Aberdeenshire UNISON
       
 
 

Pay Update 9 April 2008

Scotland's local government unions say no to three-year pay offer and call on members to reject.

On 9th April, UNISON along with the other two unions representing Scotland's Local Government workers (GMB and Unite (T&G)) rejected a three-year pay offer from CoSLA, the Local Government employers.

Negotiators have managed improve the original offer from 2.2%, then to 2.3% and recently to 2.5%. But 2.5% in each of the next three years is still not good enough.

The unions will now call on their members in Local Government to reject the employers' offer in a full consultation.

The CoSLA offer given in early March, spanned three years, proposing rises of 2.5% in 2008, 2.5% in 2009 and a further 2.5% in 2010. The trade unions have been taking soundings from their members on this offer. Last November the unions submitted a pay claim looking for a rise of £1,000 or 5% in 2008.

Dougie Black, UNISON ScotlandDougie Black of UNISON Scotland, who is the trade union side secretary, said: "All three trade unions have rejected the employers' offer. There is a great deal of anger at the employers' insistence on a 3 year deal and their continuing refusal to agree a re-opener clause linked to inflation. The offer is already less than inflation, and without a re-opener clause our members are being asked to buy a pig in a poke."

Bob Revie, Branch SecretaryBob Revie, Branch Chair and Vice-Chair of the Scottish Local Government Committee said, "The Scottish Local Government Conference on 4th April voted overwhelmingly for a rejection of this offer because it does not meet the aspirations of our members and because it ties us in to a 3 year deal when we cannot possibly know what inflation might do over that time. Representatives of branches across Scotland gave a commitment to campaign for rejection of this offer in a full consultation with members."

"Councillors should be aware that our members are serious about this offer being unacceptable," added Dougie. "CoSLA have said they want to make 'efficiency savings so they can reinvest in services. One of those investments should be in the workforce that delivers these services. If you want first class public services, if you want the sick and elderly cared for, your children well-educated and protected and your streets clean and safe, cutting the pay of public sector workers is the wrong way to go about it."

Alec McLuckie, Senior Organiser of GMB Scotland said: "Clearly rejection of this offer places us on a course for industrial action, and all three trade unions recognise the need to coordinate a joint campaign supported by campaigning materials and briefings outlining our concerns with the offer."

Jimmy Farrelly, Senior Organiser of Unite (T&G Scottish section) said: "The offer doesn't approach the current rate of inflation, let alone begin to catch up the loss staff have suffered over recent years and it skews the pay scales, increasing the gap between higher and lower paid - for our lowest paid workers the increase after 3 years is around 50p!
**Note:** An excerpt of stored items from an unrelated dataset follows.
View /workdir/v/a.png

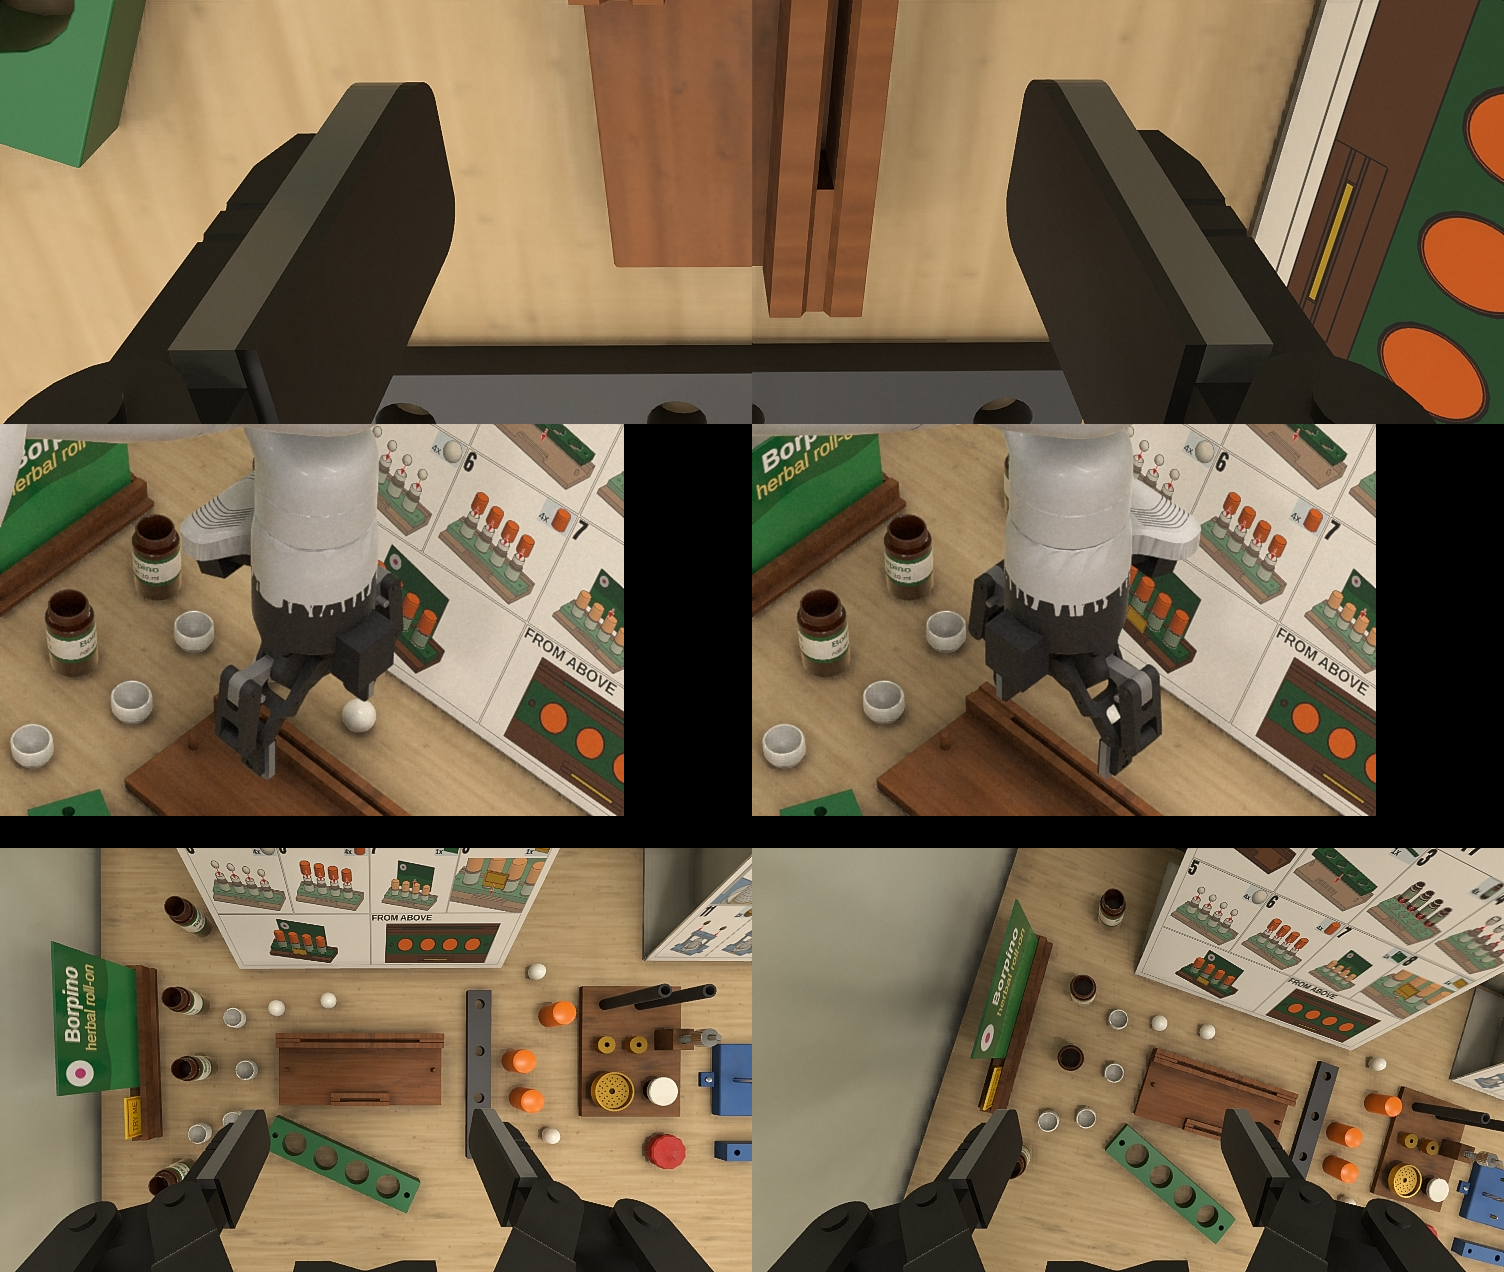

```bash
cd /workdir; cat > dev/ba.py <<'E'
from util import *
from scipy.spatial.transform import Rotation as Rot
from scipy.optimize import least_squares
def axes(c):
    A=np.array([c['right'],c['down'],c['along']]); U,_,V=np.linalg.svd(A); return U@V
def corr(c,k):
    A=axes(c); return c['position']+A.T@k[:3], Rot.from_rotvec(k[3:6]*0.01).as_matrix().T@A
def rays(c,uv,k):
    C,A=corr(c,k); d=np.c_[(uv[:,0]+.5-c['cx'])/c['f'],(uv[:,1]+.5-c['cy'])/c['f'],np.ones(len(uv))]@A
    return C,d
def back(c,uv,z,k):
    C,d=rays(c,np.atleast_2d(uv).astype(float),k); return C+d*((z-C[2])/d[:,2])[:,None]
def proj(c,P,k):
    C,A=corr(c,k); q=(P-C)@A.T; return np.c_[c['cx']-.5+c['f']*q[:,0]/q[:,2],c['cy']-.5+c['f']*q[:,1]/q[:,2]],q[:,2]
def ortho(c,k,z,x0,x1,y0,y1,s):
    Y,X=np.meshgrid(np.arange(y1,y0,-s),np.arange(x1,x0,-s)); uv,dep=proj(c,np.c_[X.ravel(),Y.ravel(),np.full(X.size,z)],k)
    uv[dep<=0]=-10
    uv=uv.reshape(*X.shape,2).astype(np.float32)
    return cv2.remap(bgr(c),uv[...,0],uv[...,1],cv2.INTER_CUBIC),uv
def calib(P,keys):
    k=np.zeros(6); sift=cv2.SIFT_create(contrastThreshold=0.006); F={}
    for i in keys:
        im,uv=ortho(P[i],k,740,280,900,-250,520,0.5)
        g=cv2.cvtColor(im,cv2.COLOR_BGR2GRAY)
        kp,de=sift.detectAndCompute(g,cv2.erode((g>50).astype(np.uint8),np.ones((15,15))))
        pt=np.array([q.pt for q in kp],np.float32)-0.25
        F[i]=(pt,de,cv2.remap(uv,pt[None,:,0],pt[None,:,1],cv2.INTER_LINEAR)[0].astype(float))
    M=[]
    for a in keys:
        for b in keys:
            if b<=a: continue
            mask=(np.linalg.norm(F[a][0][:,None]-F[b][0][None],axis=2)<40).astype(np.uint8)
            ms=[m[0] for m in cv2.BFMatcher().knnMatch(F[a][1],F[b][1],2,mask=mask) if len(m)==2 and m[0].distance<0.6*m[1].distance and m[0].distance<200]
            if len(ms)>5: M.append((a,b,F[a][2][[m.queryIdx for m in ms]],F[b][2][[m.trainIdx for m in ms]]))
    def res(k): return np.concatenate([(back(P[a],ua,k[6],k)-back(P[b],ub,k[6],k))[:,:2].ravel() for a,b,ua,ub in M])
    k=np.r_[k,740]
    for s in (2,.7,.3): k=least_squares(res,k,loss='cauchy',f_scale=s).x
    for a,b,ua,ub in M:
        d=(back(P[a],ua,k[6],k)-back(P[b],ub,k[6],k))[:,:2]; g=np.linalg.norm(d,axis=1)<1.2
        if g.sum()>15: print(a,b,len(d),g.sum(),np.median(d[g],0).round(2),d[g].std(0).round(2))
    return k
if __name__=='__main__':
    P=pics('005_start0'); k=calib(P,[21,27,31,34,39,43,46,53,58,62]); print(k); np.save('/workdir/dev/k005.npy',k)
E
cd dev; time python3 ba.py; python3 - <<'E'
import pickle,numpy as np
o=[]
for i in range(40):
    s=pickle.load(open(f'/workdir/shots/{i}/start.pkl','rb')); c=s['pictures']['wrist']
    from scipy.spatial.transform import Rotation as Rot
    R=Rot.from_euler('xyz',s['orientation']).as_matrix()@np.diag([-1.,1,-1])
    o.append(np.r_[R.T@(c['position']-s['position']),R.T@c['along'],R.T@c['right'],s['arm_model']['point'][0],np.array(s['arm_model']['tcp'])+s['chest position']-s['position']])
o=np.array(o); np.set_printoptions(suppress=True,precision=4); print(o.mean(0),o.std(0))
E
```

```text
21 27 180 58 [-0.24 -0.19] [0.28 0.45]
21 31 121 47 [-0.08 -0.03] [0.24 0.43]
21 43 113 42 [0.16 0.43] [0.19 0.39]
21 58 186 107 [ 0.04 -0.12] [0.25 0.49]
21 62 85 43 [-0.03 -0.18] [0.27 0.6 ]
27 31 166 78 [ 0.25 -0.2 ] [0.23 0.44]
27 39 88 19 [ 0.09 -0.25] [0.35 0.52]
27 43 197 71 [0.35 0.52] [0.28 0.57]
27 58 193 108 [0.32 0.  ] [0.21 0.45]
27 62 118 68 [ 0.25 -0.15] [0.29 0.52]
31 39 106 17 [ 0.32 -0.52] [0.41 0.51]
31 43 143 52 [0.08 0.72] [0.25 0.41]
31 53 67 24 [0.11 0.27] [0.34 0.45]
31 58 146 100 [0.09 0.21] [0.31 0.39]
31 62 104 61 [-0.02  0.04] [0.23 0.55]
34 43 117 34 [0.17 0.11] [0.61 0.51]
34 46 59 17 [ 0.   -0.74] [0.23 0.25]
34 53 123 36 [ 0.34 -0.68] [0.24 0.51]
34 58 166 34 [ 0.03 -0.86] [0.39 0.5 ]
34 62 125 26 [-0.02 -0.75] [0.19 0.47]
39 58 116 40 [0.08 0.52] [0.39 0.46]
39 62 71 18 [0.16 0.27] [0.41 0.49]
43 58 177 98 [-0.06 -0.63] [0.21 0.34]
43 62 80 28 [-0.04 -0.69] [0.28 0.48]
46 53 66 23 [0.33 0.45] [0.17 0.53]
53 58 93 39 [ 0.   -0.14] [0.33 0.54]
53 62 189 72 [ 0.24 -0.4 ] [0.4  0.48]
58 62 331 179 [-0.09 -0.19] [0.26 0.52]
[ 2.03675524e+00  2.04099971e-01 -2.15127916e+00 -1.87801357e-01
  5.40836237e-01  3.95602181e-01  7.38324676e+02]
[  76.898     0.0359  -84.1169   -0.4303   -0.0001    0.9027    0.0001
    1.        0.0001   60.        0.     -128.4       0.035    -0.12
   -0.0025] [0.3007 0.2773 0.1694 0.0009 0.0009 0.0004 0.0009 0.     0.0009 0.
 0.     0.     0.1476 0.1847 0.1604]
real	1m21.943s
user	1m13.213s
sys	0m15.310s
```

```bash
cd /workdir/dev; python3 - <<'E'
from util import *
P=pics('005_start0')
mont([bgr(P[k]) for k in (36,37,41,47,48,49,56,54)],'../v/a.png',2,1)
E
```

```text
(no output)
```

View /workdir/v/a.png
This is effectively a pay cut."

Notes:
1) There are around 220,000 local government staff in Scotland.

2) The unions have also submitted pay claims for local government workers elsewhere in the UK calling for a similar rise. Both have as a key element, increases to provide low paid members with a living wage. (Flat rate claims of £1,000 per year (in Scotland) or 50p an hour (elsewhere).